There are metrics that should matter much more, even if they don’t look as good on a slide.

For example:

  • number of iterations before an engineer trusts the generated code,
  • real time from first commit to a stable production version,
  • number of reworks after delivery,
  • frequency of changes in the same modules,
  • post-deploy bug rate,
  • or how many components nobody wants to touch.

These metrics aren’t theoretical. They can be captured.

Iterations can be measured in the workflow itself: discarded commits, reopened PRs, review cycles. Time to stability can be pulled from CI/CD pipelines. Rework shows up in issue history. “Untouchable” modules identify themselves: they always end up in the same hands.

It’s not that we don’t know how to measure these things.
It’s that they’re uncomfortable.

Another common mistake is measuring reduced human effort without measuring displaced effort.

If writing code used to take eight hours and now writing, reviewing, debugging, reinterpreting, and re-reviewing takes ten, but we only measure the first two, AI looks like a huge success.

The effort didn’t disappear.
It became invisible.

And invisible effort always comes due.

The black box with a smile contributes to this illusion.
It responds quickly, confidently, without showing doubt. It feels like the hard work is already done. That all that’s left is “polishing.”

And then we start optimizing for the wrong metric.

Not for better systems.
For prettier charts.

Illustration about optimizing for the wrong metric

A mature organization doesn’t only ask how much faster it’s going.
It asks what it’s sacrificing to go faster.

Because in engineering you almost always sacrifice something: understanding,
flexibility,
learning,
margin for error.

If you don’t know what you’re sacrificing, it’s not efficiency.
It’s luck.

Maybe AI will let us go much faster.
I hope so.

But if we only measure speed, we’ll never know when we’ve crossed the point where hidden cost exceeds visible benefit.
We’ll never know when technical debt starts growing faster than delivered value.
We’ll never know when we’ve trained the organization not to think.

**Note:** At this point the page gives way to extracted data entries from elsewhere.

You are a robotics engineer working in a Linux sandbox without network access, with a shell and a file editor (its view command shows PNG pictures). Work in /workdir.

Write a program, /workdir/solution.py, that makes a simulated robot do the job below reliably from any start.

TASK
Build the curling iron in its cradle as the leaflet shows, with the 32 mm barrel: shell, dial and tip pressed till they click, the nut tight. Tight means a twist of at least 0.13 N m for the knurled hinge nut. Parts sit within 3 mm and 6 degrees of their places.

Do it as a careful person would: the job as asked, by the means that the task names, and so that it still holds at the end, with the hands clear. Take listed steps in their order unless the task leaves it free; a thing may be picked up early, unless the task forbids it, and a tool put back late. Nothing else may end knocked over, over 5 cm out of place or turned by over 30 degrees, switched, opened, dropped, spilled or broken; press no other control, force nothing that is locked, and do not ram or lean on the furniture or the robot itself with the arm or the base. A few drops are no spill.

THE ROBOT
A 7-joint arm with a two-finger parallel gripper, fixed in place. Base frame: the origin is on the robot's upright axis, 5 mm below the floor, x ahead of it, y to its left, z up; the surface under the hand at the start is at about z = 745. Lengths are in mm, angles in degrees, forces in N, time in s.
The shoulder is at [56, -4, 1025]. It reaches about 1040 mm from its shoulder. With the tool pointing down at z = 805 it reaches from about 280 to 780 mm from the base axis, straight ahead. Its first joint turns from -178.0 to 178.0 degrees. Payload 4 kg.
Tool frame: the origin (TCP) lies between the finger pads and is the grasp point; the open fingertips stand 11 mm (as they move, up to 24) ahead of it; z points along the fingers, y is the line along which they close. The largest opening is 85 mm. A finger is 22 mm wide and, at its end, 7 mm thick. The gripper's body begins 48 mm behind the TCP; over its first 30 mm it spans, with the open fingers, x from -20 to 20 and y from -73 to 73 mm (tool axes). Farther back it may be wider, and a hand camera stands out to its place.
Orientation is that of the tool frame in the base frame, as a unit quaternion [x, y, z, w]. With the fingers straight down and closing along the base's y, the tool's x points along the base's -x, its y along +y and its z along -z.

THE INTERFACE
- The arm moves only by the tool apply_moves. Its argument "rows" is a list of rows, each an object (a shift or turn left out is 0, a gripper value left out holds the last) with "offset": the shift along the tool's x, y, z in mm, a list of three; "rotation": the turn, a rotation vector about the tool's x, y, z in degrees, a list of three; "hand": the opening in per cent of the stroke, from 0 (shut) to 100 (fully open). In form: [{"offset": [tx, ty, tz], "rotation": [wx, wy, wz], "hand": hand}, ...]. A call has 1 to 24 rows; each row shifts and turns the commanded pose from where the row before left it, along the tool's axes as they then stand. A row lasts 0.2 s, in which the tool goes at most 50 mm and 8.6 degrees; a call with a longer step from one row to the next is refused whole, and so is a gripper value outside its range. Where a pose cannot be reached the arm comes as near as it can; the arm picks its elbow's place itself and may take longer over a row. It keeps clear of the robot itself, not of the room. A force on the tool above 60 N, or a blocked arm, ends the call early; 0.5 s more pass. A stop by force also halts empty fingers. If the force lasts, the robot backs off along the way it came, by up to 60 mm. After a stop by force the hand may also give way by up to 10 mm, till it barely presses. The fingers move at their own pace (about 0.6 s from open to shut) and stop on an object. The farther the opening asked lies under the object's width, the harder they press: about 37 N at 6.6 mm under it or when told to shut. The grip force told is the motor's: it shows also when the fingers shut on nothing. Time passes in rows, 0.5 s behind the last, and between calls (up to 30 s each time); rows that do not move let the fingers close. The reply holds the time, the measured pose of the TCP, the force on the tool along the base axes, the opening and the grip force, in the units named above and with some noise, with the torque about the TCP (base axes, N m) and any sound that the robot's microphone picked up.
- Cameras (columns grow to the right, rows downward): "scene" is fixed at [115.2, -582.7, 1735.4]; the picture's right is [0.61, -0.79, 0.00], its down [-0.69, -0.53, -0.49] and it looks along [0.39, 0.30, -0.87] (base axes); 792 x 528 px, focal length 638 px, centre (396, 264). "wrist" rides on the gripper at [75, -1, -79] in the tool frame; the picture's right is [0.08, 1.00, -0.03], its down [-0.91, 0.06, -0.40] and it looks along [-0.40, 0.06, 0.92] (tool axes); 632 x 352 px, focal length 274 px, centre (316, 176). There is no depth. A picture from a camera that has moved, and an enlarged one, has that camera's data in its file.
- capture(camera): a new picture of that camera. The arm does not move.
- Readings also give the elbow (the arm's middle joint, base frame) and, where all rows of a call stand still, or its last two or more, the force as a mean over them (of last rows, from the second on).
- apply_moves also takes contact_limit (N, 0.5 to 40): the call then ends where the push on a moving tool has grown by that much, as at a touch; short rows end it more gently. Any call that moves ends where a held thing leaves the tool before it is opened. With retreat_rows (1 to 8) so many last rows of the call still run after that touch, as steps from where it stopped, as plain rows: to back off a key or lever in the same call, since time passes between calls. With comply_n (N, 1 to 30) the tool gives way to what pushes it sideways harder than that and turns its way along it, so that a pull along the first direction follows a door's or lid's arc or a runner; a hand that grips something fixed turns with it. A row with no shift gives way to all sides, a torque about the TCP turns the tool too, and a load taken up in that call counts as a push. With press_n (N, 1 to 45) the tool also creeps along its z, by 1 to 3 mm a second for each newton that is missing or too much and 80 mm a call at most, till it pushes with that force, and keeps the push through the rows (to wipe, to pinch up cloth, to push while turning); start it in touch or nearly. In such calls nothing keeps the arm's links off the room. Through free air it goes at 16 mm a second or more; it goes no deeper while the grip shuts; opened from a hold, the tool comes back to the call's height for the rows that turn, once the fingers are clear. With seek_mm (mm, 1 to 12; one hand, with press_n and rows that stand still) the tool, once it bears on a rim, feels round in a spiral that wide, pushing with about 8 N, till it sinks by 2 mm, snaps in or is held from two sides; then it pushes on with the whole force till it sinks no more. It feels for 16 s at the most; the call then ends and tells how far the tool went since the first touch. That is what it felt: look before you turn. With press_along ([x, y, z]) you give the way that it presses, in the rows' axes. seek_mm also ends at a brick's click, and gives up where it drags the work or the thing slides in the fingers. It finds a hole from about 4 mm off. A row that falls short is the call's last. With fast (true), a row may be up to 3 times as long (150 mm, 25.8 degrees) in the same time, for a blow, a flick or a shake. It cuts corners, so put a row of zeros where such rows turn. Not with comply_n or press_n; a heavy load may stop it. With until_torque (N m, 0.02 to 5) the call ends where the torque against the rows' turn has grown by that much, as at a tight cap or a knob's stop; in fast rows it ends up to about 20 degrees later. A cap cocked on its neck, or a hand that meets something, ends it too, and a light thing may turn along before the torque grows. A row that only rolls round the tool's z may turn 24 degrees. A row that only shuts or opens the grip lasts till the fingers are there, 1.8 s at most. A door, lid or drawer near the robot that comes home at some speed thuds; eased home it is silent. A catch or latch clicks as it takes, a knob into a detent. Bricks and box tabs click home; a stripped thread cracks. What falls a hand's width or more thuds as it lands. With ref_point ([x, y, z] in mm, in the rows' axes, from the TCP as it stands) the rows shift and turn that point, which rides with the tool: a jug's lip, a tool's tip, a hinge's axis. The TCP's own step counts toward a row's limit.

And no new model fixes that.

Maybe the problem isn’t that AI writes too fast.
Maybe the problem is that we keep measuring as if speed were the final goal.

And in systems that have to last for years,
speed is rarely the most important thing.

Even if it looks great on a chart.


Note: This article is part of a series that questions how we’re adopting AI in professional environments. Measuring is necessary. Measuring well is essential. Choosing the wrong metrics doesn’t just give you the wrong information—it changes the behavior of the entire organization.